16
Jul

A vueltas con la feminización de la medicina

Desde hace un par de semanas el debate sobre la feminización progresiva de la medicina en nuestro país ha aumentado considerablemente. El dato que disparó las primeras opiniones fue el siguiente: de los 6.112 médicos que han terminado el MIR este año, el 64,8% son mujeres. Al igual que son mayoría, un 85%, en las facultades de medicina.

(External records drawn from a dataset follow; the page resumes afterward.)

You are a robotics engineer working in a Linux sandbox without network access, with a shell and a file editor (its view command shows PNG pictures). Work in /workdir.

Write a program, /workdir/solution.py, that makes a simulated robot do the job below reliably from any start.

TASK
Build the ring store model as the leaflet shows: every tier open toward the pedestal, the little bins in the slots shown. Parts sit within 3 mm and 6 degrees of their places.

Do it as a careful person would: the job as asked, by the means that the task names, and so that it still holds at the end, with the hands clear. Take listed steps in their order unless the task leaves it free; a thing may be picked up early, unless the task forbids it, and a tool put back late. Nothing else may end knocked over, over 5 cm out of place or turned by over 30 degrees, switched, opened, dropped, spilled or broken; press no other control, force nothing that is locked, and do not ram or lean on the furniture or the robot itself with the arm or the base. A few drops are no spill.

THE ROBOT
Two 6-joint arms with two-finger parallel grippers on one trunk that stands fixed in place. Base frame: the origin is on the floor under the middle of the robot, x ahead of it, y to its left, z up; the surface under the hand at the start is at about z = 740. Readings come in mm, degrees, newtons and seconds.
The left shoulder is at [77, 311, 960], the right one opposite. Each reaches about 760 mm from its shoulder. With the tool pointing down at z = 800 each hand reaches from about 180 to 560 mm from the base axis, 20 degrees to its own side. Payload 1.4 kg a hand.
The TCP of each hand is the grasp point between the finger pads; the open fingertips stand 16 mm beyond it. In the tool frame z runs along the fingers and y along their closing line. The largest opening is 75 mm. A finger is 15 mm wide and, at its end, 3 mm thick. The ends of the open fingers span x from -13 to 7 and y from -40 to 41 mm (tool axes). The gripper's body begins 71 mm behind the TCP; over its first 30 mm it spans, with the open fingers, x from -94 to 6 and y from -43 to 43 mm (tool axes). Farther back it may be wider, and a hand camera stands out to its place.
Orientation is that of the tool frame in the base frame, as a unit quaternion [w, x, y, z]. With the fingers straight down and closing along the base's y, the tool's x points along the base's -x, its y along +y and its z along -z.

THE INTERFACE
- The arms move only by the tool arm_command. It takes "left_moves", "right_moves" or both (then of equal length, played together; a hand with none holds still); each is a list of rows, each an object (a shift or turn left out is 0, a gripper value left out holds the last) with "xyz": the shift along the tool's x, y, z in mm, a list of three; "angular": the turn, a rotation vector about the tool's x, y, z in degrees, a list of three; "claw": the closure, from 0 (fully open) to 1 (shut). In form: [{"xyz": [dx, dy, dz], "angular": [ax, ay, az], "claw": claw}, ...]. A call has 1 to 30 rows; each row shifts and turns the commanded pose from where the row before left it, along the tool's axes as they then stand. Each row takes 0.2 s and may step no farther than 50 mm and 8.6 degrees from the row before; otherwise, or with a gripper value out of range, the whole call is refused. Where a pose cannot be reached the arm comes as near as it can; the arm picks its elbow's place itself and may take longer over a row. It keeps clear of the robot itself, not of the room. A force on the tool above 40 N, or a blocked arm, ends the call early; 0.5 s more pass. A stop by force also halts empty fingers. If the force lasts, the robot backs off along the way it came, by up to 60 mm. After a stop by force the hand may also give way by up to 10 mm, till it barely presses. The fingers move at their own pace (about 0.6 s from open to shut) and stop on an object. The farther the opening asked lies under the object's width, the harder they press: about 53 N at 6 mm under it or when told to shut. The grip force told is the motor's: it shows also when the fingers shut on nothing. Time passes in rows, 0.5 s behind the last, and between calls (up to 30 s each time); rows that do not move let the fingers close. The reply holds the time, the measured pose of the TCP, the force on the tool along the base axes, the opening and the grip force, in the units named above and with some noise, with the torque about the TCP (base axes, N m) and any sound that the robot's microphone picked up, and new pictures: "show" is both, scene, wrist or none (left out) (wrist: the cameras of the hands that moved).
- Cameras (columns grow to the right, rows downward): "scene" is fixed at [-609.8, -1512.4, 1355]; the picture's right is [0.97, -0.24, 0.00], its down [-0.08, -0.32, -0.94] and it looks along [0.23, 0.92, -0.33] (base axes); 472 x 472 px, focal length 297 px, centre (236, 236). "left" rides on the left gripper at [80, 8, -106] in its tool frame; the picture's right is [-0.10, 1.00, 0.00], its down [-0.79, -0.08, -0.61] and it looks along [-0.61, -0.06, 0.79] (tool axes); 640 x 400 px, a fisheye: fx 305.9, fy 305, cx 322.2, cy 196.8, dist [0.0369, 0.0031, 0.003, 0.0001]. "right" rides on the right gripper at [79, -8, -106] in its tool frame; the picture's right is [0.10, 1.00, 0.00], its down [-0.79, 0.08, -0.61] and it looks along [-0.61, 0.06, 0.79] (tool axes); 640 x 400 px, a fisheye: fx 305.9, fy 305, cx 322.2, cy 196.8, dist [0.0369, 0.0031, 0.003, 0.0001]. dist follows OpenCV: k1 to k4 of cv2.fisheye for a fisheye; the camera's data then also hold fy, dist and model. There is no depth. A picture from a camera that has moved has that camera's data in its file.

Este hecho no supondría ningún problema a priori, sin embargo las dificultades económicas que atraviesa el país y las deficiencias en gestión y organización de personal han provocado que, en algunos centros de trabajo, se considere un problema que la mayor parte de médicos sean mujeres.

Es evidente que a lo largo de su carrera profesional una médica puede querer convertirse en madre, como cualquier otra profesional, pero en su caso este hecho supone que su plaza y por tanto su trabajo suele quedar al descubierto. Aunque teniendo en cuenta la tasa de fertilidad española actual (1,47 hijos por mujer) no debería suponer ningún tipo de problema.

En nuestro sistema sanitario es poco habitual que las bajas, por la razón que sean, se cubran con sustitutos; así que son los propios compañeros los que cargan con el trabajo. De esta forma se provoca que en ocasiones la gestante, o la ya mamá, sea culpabilizada por jefes e incluso compañeros.

También deberíamos tener en cuenta que las estadísticas demuestran que el absentismo no cambia en función del género y que, a igualdad de condiciones, el absentismo masculino suele estar por encima. Sin embargo, nadie se ha planteado este dilema de la feminización en un campo históricamente femenino como es el de la enfermería, donde el 80% son mujeres.

Entre las soluciones propuestas por los presidentes de las especialidades con más médicas colegiadas se han barajado varias soluciones: la posibilidad de crear un modelo laboral distinto e incluso el establecimiento de ciertas cuotas en las plazas para cursar el MIR. Aunque esta última idea ya está, en realidad, puesta en marcha. El Ministerio de Sanidad usa como referencia para ofertar plazas de formación el informe Oferta y necesidades de especialistas médicos en España (2010-2025). Dicho informe incorpora una corrección de género que tiene en cuenta el diferencial de los periodos de inactividad de las mujeres respecto a los hombres. Por lo que a la hora de cubrir una plaza MIR, sólo se podría favorecer a un hombre en el caso de que hubiera un empate estricto con otra candidata femenina.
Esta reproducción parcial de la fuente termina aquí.